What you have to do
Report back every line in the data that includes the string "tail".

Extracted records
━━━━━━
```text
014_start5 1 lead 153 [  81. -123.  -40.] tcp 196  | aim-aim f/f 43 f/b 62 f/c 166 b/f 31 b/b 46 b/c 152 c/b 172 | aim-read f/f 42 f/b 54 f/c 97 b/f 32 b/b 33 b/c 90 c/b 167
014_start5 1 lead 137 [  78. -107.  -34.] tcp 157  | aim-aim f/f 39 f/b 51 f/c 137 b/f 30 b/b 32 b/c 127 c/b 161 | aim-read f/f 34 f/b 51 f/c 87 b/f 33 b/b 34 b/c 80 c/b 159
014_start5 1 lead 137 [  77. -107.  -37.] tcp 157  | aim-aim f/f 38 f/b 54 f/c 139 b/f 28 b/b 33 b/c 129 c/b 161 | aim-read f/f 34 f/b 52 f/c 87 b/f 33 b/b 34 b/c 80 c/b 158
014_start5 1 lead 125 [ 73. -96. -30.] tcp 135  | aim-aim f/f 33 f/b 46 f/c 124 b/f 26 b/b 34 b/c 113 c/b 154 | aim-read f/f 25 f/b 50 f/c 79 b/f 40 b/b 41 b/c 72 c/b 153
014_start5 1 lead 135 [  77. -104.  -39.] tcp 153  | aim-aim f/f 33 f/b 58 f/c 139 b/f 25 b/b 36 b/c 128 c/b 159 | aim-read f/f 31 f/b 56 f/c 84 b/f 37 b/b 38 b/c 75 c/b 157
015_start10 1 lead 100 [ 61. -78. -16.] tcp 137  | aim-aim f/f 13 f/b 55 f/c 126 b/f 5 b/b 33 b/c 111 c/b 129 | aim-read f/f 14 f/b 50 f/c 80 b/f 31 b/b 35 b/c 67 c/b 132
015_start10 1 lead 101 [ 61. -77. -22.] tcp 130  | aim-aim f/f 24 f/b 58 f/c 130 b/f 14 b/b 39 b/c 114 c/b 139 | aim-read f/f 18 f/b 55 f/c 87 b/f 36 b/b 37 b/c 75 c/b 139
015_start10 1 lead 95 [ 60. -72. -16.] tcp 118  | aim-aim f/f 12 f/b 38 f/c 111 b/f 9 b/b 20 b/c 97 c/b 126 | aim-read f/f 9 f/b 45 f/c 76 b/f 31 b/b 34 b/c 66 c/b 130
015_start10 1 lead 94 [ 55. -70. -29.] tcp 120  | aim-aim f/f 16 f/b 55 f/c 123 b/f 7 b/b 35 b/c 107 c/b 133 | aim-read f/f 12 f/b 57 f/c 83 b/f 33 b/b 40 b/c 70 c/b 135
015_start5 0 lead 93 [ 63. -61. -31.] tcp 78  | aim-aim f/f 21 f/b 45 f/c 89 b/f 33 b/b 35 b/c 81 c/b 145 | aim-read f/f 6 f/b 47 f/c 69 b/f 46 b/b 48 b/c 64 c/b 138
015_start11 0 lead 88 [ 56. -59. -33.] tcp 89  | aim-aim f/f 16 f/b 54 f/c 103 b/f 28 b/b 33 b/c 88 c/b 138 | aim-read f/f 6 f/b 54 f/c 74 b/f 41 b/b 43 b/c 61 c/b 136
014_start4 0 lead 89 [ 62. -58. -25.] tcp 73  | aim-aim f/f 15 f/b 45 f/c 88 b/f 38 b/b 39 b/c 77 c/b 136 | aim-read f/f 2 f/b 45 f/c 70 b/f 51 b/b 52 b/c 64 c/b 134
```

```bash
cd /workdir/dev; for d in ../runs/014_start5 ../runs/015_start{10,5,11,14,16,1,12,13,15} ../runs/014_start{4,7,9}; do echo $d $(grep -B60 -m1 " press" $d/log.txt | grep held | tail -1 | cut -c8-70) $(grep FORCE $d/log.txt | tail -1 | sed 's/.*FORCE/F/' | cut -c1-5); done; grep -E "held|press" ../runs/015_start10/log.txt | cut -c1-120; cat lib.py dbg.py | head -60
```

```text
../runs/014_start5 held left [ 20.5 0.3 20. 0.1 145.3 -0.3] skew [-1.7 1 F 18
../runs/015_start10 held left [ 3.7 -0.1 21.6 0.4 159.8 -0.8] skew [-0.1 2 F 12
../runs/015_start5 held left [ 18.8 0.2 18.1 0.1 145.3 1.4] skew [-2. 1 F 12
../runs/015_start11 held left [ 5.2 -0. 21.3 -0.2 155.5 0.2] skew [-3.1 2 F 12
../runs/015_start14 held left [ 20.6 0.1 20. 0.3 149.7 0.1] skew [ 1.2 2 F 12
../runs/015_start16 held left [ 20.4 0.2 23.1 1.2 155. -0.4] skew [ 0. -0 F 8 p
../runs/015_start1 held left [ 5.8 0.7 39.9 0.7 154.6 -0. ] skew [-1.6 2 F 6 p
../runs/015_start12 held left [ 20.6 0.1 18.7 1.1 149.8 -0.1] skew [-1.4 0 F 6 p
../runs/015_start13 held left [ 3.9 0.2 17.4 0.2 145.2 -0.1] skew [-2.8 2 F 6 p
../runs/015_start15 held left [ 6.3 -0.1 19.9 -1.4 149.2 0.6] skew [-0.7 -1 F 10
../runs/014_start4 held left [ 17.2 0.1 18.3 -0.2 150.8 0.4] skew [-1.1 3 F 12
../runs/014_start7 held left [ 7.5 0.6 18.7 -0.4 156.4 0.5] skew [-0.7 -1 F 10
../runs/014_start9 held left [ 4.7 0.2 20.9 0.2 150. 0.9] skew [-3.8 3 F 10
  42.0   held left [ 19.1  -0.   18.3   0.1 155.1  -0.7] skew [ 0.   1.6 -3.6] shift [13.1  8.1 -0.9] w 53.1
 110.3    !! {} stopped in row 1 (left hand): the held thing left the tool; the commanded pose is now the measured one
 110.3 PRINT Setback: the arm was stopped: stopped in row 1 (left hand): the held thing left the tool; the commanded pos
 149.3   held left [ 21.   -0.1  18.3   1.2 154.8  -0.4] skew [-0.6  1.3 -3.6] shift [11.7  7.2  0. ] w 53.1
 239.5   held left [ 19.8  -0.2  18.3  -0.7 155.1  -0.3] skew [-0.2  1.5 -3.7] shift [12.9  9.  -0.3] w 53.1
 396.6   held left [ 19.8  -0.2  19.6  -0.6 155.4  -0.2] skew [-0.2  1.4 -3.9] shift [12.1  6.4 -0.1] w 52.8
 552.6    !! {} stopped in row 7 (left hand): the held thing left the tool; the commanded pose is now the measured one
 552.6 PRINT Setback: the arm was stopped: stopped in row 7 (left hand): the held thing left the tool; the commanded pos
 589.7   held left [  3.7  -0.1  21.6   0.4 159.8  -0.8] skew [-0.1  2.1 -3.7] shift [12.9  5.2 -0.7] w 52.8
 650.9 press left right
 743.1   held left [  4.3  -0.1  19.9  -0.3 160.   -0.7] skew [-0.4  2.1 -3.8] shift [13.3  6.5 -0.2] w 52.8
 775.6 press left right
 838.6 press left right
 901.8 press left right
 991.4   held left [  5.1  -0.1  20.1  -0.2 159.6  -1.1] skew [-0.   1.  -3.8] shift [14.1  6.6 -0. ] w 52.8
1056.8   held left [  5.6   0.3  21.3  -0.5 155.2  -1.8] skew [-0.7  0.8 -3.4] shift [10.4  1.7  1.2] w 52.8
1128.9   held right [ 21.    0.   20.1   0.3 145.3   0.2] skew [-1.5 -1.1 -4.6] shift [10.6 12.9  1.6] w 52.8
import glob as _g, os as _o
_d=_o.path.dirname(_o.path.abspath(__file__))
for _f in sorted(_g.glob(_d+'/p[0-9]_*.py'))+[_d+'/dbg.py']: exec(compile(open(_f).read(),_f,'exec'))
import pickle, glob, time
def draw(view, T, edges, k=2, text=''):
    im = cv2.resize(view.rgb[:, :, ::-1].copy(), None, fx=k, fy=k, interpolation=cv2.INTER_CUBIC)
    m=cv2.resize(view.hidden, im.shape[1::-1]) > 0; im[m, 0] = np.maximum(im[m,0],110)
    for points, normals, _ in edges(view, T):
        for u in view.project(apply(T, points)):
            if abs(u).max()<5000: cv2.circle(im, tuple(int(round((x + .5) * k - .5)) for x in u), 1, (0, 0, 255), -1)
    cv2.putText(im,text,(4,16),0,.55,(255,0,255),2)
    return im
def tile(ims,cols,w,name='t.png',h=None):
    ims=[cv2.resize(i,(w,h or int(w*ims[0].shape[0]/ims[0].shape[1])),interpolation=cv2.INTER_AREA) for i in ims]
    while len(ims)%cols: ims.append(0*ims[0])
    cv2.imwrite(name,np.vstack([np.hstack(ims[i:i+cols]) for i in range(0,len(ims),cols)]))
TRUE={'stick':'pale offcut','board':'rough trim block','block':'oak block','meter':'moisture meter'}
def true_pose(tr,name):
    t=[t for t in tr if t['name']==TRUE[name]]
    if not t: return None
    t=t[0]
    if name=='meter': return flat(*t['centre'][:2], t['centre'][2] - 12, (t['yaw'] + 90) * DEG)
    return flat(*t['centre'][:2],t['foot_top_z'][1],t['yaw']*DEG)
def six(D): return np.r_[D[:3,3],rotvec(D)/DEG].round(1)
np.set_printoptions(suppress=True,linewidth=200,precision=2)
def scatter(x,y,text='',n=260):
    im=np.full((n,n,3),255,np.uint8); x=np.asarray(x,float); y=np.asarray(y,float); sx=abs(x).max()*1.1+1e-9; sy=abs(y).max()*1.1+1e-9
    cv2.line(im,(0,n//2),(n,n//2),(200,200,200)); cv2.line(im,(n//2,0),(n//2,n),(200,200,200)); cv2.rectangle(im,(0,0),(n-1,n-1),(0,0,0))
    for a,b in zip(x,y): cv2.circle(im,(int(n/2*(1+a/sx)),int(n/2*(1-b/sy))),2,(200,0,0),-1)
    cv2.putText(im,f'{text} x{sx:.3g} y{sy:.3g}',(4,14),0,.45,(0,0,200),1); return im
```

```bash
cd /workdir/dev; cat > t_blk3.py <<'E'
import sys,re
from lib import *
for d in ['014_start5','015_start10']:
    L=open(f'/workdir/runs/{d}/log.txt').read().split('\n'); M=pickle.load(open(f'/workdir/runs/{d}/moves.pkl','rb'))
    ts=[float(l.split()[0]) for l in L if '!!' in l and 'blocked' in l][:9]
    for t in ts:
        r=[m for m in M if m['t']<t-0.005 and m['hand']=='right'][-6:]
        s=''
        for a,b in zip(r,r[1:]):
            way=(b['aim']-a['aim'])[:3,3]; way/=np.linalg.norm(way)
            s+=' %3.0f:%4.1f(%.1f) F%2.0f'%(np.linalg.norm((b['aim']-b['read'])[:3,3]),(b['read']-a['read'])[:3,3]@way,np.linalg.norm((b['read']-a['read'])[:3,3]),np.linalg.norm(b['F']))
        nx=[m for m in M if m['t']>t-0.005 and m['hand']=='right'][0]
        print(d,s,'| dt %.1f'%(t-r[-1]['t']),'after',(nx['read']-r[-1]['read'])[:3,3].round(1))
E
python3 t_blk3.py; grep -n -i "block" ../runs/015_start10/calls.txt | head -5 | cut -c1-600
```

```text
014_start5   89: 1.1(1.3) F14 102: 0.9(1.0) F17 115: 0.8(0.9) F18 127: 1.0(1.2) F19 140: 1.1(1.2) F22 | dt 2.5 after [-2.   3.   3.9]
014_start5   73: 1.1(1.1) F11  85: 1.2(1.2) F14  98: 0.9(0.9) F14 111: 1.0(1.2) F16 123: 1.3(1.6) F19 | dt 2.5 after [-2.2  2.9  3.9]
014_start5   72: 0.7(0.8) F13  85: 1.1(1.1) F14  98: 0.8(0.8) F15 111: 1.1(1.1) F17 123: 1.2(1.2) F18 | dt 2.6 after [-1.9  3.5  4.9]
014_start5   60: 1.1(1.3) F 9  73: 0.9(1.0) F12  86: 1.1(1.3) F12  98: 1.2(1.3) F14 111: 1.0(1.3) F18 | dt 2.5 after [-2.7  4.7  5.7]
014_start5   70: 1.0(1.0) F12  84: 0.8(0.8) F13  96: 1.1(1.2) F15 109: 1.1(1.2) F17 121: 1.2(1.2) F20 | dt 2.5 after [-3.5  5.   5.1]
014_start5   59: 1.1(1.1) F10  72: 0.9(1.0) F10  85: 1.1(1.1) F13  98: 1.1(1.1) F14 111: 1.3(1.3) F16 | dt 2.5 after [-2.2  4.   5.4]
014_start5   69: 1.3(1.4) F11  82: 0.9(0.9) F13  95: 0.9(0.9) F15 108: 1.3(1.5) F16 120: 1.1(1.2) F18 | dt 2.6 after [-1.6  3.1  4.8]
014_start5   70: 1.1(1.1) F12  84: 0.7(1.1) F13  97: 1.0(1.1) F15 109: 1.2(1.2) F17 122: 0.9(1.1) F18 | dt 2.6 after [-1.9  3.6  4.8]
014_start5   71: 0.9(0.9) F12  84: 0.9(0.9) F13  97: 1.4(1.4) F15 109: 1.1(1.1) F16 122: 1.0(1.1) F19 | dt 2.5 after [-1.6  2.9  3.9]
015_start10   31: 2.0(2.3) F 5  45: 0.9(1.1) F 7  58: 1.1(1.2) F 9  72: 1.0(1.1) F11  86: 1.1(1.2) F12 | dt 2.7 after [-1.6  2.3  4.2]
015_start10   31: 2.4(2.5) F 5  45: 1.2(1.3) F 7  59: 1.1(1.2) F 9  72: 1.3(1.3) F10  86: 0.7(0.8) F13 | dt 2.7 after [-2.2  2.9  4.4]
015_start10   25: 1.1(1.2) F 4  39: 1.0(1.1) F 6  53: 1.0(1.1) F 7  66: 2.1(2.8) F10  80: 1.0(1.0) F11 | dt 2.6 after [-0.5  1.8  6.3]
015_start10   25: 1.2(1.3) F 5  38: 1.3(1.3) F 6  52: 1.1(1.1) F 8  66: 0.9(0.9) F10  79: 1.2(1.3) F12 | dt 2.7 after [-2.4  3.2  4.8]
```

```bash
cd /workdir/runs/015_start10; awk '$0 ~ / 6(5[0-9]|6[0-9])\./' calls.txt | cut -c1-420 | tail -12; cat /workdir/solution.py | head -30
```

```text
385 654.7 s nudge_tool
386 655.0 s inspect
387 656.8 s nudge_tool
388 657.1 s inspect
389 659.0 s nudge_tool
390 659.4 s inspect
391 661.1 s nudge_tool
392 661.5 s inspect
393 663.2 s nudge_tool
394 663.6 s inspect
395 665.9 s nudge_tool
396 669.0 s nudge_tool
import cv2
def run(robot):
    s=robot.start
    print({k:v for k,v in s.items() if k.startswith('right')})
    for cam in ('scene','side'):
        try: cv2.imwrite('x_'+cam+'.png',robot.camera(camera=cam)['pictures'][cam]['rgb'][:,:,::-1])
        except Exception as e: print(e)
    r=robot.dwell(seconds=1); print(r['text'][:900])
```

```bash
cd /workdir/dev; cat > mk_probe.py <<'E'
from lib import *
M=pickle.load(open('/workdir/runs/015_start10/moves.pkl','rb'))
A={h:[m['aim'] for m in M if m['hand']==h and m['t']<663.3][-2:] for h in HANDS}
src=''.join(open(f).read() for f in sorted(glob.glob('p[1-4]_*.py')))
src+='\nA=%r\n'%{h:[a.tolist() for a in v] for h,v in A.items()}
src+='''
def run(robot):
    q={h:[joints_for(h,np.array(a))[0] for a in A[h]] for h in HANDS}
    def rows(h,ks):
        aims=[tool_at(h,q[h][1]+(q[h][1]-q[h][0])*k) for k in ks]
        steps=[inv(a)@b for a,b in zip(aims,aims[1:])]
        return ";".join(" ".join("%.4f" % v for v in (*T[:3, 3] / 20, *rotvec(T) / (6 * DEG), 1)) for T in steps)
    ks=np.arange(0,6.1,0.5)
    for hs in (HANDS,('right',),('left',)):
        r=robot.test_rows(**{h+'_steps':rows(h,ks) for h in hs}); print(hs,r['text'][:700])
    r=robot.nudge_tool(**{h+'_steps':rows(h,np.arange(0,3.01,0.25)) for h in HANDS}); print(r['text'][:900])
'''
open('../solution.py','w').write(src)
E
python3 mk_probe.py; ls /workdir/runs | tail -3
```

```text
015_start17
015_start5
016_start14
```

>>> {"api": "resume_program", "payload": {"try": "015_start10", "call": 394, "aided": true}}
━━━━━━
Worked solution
cd /workdir/dev; for d in ../runs/014_start5 ../runs/015_start{10,5,11,14,16,1,12,13,15} ../runs/014_start{4,7,9}; do echo $d $(grep -B60 -m1 " press" $d/log.txt | grep held | tail -1 | cut -c8-70) $(grep FORCE $d/log.txt | tail -1 | sed 's/.*FORCE/F/' | cut -c1-5); done; grep -E "held|press" ../runs/015_start10/log.txt | cut -c1-120; cat lib.py dbg.py | head -60
cd /workdir/runs/015_start10; awk '$0 ~ / 6(5[0-9]|6[0-9])\./' calls.txt | cut -c1-420 | tail -12; cat /workdir/solution.py | head -30
python3 mk_probe.py; ls /workdir/runs | tail -3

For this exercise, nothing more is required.